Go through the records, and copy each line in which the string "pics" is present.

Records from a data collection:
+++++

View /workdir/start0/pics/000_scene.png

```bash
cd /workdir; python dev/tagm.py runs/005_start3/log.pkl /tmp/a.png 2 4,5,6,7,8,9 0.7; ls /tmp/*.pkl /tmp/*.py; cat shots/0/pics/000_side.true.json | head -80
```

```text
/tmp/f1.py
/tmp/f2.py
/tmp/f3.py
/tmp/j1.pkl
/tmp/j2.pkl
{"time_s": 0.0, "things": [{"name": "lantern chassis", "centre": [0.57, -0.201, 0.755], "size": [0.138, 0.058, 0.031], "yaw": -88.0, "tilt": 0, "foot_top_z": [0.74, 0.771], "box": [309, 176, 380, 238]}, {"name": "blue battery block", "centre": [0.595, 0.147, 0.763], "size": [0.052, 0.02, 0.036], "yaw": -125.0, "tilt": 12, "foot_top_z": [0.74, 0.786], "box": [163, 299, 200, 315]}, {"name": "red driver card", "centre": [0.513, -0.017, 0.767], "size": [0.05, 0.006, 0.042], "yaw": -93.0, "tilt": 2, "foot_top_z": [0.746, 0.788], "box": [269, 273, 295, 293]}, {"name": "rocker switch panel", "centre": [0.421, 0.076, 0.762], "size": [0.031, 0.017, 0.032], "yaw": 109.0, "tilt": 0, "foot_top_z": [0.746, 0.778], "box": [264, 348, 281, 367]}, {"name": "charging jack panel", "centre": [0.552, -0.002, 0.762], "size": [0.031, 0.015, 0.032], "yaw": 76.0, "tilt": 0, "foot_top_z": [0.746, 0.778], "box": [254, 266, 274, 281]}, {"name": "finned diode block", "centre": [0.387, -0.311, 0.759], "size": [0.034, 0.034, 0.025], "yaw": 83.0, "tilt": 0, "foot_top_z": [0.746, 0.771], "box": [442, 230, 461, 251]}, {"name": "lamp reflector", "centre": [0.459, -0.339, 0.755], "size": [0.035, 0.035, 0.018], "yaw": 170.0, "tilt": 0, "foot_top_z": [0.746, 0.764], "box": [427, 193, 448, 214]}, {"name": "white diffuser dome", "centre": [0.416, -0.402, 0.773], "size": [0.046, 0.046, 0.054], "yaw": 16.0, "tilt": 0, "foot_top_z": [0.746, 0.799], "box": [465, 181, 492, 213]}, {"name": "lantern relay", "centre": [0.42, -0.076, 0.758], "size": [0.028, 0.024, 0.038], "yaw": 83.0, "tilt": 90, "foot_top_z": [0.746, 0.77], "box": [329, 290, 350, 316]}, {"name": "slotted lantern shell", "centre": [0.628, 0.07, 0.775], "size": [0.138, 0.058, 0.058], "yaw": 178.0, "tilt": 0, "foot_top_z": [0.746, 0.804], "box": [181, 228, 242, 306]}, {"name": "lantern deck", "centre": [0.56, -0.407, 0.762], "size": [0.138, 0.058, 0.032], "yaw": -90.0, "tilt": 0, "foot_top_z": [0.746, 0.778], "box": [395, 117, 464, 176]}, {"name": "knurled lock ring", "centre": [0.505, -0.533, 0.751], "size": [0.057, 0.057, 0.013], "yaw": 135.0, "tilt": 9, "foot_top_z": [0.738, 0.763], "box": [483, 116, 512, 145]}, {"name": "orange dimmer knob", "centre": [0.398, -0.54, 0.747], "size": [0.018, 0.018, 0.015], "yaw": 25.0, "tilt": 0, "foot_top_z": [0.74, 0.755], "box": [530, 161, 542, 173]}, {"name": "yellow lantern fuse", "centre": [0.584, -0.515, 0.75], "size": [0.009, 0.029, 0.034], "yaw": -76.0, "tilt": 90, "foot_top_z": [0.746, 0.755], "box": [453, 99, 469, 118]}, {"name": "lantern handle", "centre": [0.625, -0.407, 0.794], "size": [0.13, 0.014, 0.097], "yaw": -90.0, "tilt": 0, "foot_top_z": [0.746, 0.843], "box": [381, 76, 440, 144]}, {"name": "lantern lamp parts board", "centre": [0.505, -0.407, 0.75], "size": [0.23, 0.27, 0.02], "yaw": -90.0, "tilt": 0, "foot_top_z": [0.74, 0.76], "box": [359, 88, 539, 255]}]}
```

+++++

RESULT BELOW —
View /workdir/start0/pics/000_scene.png
cd /workdir; python dev/tagm.py runs/005_start3/log.pkl /tmp/a.png 2 4,5,6,7,8,9 0.7; ls /tmp/*.pkl /tmp/*.py; cat shots/0/pics/000_side.true.json | head -80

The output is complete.